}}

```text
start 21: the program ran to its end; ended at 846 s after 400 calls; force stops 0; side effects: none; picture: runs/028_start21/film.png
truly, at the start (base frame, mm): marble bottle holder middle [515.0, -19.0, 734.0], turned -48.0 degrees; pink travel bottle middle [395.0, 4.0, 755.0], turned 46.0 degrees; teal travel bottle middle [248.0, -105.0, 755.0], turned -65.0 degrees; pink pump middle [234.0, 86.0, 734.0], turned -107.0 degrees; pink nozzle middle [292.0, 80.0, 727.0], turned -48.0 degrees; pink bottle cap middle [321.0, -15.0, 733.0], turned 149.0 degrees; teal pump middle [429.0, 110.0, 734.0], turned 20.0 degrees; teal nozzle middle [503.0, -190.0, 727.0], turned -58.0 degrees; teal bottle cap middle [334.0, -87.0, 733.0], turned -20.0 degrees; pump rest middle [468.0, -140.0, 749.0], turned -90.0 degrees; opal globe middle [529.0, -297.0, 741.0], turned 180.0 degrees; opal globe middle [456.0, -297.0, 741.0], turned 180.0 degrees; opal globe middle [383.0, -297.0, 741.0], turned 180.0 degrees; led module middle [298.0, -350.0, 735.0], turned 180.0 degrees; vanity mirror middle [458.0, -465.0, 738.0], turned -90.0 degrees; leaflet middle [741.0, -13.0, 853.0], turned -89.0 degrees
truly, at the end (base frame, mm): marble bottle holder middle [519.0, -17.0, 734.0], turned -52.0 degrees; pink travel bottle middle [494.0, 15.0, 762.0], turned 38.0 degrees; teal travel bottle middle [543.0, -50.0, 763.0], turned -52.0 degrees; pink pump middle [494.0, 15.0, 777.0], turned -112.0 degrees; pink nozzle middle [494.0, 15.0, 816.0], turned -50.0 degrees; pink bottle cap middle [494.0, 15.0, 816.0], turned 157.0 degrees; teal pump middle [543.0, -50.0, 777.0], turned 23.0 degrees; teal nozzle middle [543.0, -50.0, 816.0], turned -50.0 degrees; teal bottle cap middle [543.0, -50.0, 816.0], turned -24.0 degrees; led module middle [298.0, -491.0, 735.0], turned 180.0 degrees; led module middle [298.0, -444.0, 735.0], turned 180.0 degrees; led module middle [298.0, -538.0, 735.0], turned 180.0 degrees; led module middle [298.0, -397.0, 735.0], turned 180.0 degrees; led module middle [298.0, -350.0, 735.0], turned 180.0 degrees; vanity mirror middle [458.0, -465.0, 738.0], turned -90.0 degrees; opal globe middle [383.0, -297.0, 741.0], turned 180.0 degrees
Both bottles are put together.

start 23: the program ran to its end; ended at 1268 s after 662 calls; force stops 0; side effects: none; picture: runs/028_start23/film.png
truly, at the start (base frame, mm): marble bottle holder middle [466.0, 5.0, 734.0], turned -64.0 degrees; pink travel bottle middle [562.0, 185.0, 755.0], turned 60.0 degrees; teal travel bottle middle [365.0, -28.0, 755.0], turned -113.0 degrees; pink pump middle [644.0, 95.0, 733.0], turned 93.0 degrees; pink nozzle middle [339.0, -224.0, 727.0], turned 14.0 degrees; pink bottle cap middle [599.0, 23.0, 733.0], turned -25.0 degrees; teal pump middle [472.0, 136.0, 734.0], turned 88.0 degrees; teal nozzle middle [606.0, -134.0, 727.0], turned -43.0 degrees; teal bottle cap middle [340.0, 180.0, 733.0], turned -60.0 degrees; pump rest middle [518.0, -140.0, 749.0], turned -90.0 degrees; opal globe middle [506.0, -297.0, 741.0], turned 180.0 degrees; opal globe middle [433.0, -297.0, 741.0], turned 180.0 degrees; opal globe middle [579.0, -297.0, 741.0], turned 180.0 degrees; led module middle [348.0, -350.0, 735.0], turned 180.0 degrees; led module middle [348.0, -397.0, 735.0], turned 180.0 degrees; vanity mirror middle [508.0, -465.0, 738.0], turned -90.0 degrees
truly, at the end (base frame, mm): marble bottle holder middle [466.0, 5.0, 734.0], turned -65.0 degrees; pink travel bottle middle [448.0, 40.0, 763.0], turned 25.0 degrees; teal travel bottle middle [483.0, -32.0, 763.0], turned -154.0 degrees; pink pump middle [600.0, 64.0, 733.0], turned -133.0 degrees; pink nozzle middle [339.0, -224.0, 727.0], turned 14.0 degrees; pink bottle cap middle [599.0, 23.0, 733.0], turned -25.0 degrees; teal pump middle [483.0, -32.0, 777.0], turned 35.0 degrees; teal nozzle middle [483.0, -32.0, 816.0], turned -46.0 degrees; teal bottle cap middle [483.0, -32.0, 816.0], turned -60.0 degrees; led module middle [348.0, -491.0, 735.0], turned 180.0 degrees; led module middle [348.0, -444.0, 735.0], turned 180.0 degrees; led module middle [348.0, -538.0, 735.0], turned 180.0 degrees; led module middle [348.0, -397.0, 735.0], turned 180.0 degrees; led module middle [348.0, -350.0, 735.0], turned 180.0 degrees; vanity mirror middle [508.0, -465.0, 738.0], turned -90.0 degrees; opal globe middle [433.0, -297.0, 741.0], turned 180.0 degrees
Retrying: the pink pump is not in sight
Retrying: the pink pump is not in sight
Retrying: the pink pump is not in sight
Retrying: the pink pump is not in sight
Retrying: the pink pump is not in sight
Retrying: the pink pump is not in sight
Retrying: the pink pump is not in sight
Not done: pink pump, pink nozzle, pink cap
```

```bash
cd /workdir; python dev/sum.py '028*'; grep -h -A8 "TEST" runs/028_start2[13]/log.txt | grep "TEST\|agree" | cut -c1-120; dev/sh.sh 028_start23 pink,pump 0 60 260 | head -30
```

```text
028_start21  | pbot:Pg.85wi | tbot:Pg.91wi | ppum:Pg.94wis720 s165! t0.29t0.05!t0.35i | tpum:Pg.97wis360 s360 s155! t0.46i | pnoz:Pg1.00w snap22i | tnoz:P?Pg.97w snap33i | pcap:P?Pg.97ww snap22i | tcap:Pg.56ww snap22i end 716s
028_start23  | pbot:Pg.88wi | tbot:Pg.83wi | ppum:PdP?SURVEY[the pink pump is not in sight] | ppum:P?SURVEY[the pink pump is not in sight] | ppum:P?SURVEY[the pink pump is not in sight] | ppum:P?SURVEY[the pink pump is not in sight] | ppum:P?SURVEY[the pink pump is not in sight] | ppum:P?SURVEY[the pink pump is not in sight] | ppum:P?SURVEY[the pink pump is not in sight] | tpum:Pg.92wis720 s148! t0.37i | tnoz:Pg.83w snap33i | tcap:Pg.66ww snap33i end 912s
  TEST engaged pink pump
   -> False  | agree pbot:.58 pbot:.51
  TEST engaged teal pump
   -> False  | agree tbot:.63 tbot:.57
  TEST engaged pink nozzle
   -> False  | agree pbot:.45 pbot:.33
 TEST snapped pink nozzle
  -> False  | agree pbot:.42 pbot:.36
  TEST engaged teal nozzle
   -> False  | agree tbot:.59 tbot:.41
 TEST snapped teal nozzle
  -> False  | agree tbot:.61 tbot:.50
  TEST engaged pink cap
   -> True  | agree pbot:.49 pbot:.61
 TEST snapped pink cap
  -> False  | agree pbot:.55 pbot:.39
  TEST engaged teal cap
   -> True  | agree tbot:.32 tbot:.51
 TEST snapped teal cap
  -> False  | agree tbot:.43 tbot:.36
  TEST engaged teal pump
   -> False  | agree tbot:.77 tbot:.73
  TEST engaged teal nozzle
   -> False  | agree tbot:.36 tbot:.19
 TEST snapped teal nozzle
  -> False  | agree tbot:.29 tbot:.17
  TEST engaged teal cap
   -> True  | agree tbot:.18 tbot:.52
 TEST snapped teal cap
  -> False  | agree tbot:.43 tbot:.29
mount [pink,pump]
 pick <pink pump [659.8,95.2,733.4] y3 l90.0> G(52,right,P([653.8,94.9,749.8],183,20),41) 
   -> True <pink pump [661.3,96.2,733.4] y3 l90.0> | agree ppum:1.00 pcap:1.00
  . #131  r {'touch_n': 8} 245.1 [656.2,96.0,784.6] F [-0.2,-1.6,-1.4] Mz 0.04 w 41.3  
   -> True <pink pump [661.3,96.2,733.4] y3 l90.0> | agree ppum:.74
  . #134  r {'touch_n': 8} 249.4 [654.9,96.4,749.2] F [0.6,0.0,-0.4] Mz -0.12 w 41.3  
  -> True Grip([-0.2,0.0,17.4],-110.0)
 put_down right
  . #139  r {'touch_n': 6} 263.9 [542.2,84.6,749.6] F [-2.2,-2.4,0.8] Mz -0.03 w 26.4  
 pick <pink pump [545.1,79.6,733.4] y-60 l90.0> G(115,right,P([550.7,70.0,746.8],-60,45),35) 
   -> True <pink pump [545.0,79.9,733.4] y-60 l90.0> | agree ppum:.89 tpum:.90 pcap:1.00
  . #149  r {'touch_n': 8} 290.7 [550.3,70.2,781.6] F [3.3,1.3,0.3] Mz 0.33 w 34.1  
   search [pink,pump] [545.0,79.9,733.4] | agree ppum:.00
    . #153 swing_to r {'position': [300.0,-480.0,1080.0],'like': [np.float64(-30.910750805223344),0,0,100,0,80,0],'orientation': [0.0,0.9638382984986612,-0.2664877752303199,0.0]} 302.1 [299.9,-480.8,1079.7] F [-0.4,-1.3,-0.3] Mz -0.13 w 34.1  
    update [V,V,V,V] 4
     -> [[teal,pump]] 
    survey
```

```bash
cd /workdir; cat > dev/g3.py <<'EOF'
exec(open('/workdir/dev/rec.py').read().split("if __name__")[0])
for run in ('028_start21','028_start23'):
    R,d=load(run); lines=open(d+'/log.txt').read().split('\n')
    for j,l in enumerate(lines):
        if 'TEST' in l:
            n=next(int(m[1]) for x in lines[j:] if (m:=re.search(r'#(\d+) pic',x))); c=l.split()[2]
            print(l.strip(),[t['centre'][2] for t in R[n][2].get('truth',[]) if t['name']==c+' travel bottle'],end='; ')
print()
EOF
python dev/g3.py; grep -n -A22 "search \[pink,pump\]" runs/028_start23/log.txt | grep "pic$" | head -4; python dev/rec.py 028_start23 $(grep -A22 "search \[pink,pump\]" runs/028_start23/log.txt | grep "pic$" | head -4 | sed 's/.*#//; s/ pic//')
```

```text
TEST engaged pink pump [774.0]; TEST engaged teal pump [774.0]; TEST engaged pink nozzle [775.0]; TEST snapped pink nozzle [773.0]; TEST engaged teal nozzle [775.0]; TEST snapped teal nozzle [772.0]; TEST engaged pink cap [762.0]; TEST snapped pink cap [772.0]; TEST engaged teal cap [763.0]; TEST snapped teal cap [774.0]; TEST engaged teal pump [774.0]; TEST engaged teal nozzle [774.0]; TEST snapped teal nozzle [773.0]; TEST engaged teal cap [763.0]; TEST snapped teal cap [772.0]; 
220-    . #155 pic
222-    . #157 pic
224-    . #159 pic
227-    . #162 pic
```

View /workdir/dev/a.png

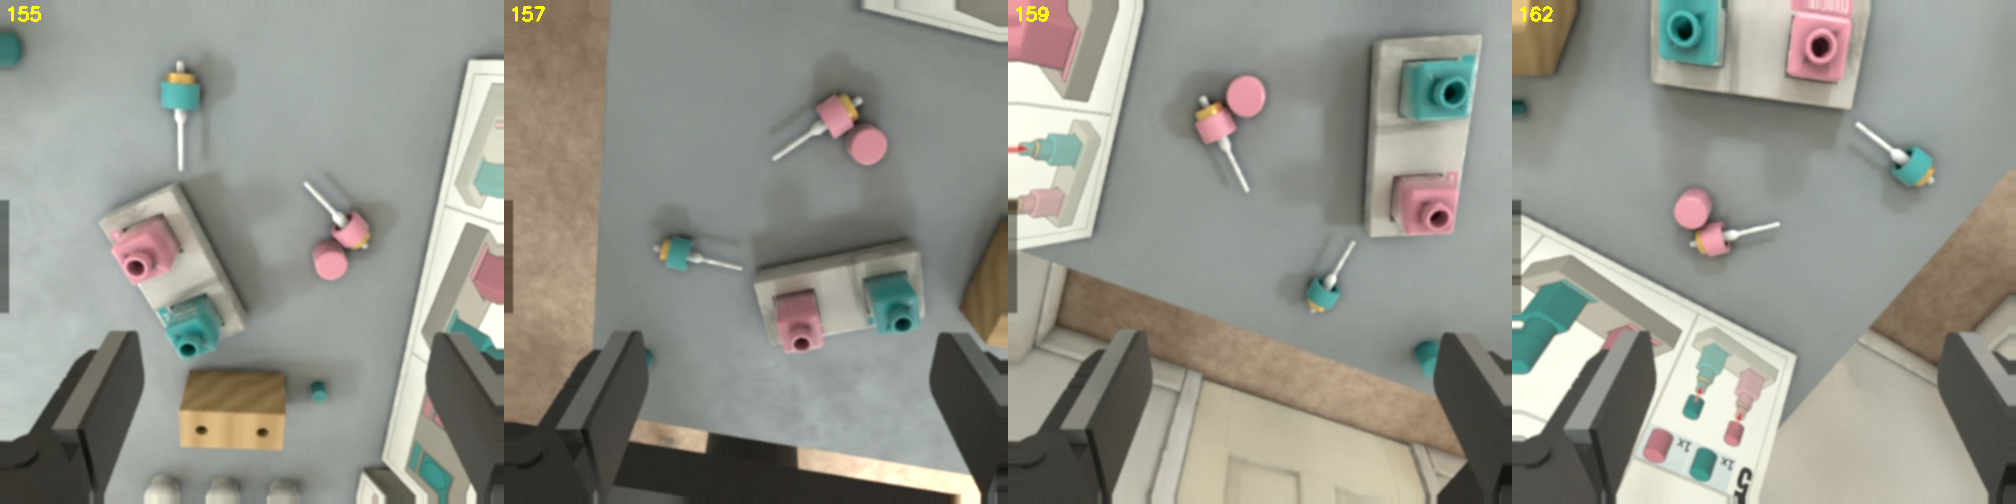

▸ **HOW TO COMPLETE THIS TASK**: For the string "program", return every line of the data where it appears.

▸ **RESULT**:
start 21: the program ran to its end; ended at 846 s after 400 calls; force stops 0; side effects: none; picture: runs/028_start21/film.png
start 23: the program ran to its end; ended at 1268 s after 662 calls; force stops 0; side effects: none; picture: runs/028_start23/film.png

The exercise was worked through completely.